Social Darwinism refers to the theory that stupid will weed themselves out and the smart will progress to the next generation. This idea naturally comes to mind when met with the new cultural phenomenon of axe-throwing bars.
For those unfamiliar with axe-throwing bars, they are, as the name suggests, bars in which patrons can drink and throw axes for fun. The first axe-throwing bar opened in Toronto in 2011. Since then, these bars have expanded into the United States to places like Detroit, Denver, New York and Lincoln in less than a decade. This trend of axe-bar expansion is concerning because of the many potential negative consequences associated with it.
The most obvious reason axe-throwing bars shouldn’t be popping up left and right is the danger that comes with combining lethal weapons and alcohol.
It isn’t wise to give people who have ingested alcohol a weapon that could kill somebody, even if they are not drunk. Some may think this is nothing more than alarmist speculation. While it appears no known fatalities or serious injuries have occured at an axe-throwing bar, dangerous situations have already occured in the U.S. as a result of them.
In Michigan last September, investigators found concerning videos posted on a bar’s social media page of patrons throwing axes at bottles of spirits as well as another video of a man throwing axes while barefoot on a tightrope. One may as well tell the bartender they’d like one drink now and another set aside for when they return from the hospital.
While most axe-throwing bars aren’t as poorly regulated as the one in Michigan, this example nonetheless portrays the possible dangers of mixing alcohol and axe throwing. Considering how recent the expansion of these bars has been throughout the U.S., it is not unreasonable to assume that this bar is not the only one practicing its use of weapons irresponsibly. It may only be a matter of time before more bars are shown to be lax in ensuring customer safety.

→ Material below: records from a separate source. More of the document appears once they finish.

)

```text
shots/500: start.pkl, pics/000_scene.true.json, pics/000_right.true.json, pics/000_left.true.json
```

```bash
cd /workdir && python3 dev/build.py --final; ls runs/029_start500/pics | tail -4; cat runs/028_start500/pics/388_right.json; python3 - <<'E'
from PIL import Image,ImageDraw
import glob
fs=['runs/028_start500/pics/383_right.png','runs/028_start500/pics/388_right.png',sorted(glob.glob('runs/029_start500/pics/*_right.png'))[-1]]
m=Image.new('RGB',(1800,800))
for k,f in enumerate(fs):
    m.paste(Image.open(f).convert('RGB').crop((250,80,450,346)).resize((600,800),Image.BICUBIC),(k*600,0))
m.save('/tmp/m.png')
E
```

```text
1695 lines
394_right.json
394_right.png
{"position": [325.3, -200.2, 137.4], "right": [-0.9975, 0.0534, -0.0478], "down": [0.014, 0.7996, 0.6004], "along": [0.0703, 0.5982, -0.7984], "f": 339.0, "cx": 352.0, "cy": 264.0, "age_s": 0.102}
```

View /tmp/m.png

One consequence that isn’t obvious at first glance is the implicit message such a bar sends its patrons: that it is okay to participate in potentially dangerous activities while under the influence of alcohol. While these bars have thus far maintained a good track record of having few injuries, their implications are nevertheless detrimental to their patrons, even if none have yet to be hurt. Cities need to have honest conversations about bars that encourage dangerous and reckless behaviors and not establish them just for the sake of providing customers with a quick thrill.
In addition to the obvious dangers these bars offer, another point to take into consideration is that these bars are most likely just part of an overarching national fad. As such, they lack the longevity necessary for creating a booming nightlife rather than a collection of foreclosed buildings.
As an example, Lincoln’s two axe-throwing bars, Tomahawks and Craft Axe Throwing, are both recent additions to the city’s nightlife. While both bars will likely be wildly popular among Lincoln residents, like all fads, they will probably lose their appeal once the novelty wears off. This is concerning because the bars may not be around in 10 to 20 years time.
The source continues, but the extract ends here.